A while ago I set up a Siri shortcut that opens ChatGPT in voice mode. Now I can just say “hey siri, ask the demon” and in a moment start talking to ChatGPT with no further commands and zero buttons pressed throughout. It answers in voice mode.
This is pretty useful for things like doing units conversions while my hands are sticky during cooking, or just doing simple information lookups while my hands are busy. I use ChatGPT responsibly, never trusting it for things that aren’t one-dimensional information retrievals and summarization. It works great for me for like 50-60% of the things I used to Google. Internet search is, once again, just for finding websites, like it should be.
What’s my point? We don’t need Siri Apple Intelligence to ship. There’s already something better. And it runs on my iPhone 14, which isn’t even compatible with Apple Flatulence.
I’ve never used Apple intelligence and Siri alone has done a fine job for unit conversions, info lookups, and most any other things. No need to fire up chat GPT for those basic uses
Mm. Siri doesn’t do information lookups in the sense that I mean. It resorts to “here’s something I found on the web” very very quickly, and that’s not very helpful.

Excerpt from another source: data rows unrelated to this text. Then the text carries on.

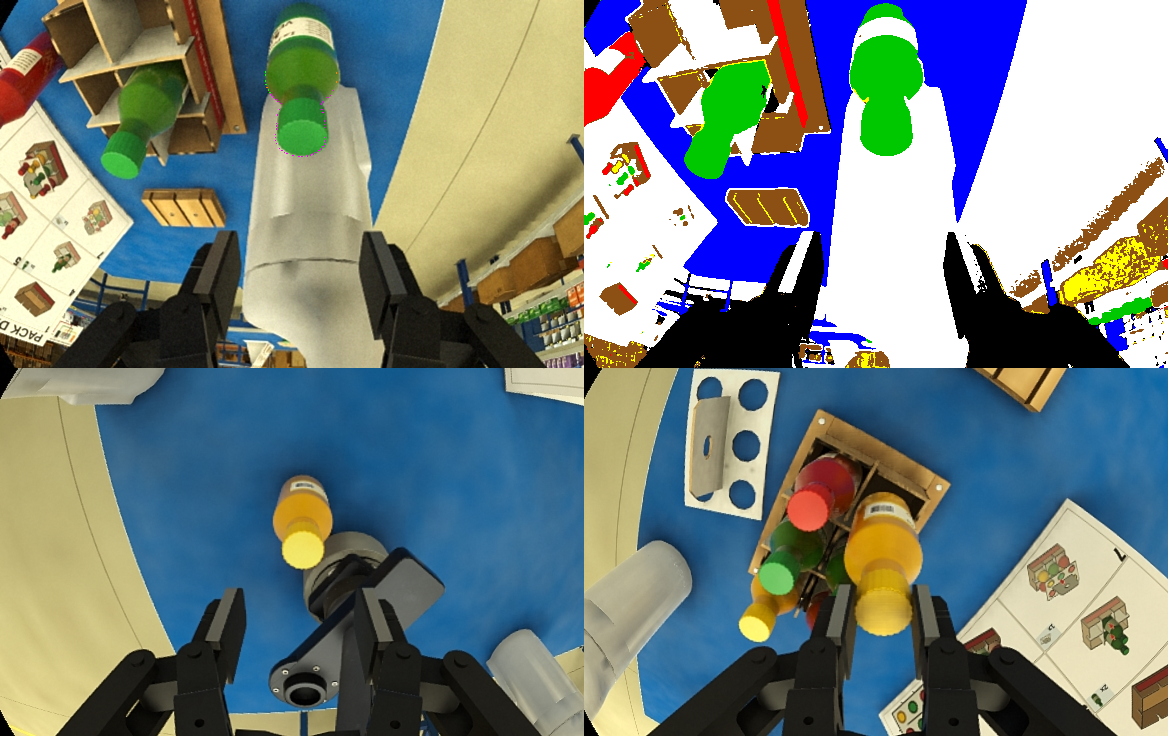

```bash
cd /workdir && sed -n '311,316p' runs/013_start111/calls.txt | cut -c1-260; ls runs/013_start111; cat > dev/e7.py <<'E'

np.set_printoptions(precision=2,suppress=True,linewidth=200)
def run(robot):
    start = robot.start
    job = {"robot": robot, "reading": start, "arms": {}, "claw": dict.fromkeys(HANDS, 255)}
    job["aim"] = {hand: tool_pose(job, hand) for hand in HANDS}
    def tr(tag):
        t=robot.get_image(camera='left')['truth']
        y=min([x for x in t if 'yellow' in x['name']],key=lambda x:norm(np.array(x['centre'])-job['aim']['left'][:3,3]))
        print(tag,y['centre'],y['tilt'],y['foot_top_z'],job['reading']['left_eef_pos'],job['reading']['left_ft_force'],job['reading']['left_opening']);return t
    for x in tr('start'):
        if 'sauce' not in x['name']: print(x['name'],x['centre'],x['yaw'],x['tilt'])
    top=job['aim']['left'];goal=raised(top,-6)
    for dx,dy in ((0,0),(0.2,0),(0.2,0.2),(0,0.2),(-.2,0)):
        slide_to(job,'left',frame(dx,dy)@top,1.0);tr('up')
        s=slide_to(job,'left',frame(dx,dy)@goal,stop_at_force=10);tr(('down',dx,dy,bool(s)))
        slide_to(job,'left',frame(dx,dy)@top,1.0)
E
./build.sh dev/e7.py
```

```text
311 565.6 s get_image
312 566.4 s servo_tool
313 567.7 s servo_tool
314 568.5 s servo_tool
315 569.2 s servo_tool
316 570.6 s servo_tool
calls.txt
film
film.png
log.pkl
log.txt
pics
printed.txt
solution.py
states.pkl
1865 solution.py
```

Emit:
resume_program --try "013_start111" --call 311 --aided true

Fair enough. It’s not going to summarize results or anything. I’ll give chatGPT that one. But this is also where chatGPT can easily pull wrong information into the summary. If the “here’s something I found on the web” isn’t accurate, the topic is likely to have the AI summary screw it up too. In which case you’re better off manually searching and filtering results yourself.
I don’t fucking want AI in my phone, so take it out and be done with it.
You’ve had AI on your phone for ages. All your pictures are “AI” touched. And no you don’t want the raw output cameras in phones are not that good.
I was just fine without voice assistants and such. I especially don’t want LLMs being shoved down my throat at every turn.
Right? Hink of everything else I can do with that space and computing power. Not to mention the fuckin environmental devastation we’d curb.
Siri has run locally since iOS 15
they should embrace it and be the anti AI tech giant
There stock would fall. I don’t care but investors would fear Apple is missing out on the future.
Hell, if they genuinely do that, I might even consider switching sides.
AI isn’t the answer. Plain and simple.
AI can make me a video of the brave little toaster suplexing Putin, to sit on that kind of power is silly.
LLMs aren’t the answer. *
LLMs are the question, “no” is the answer.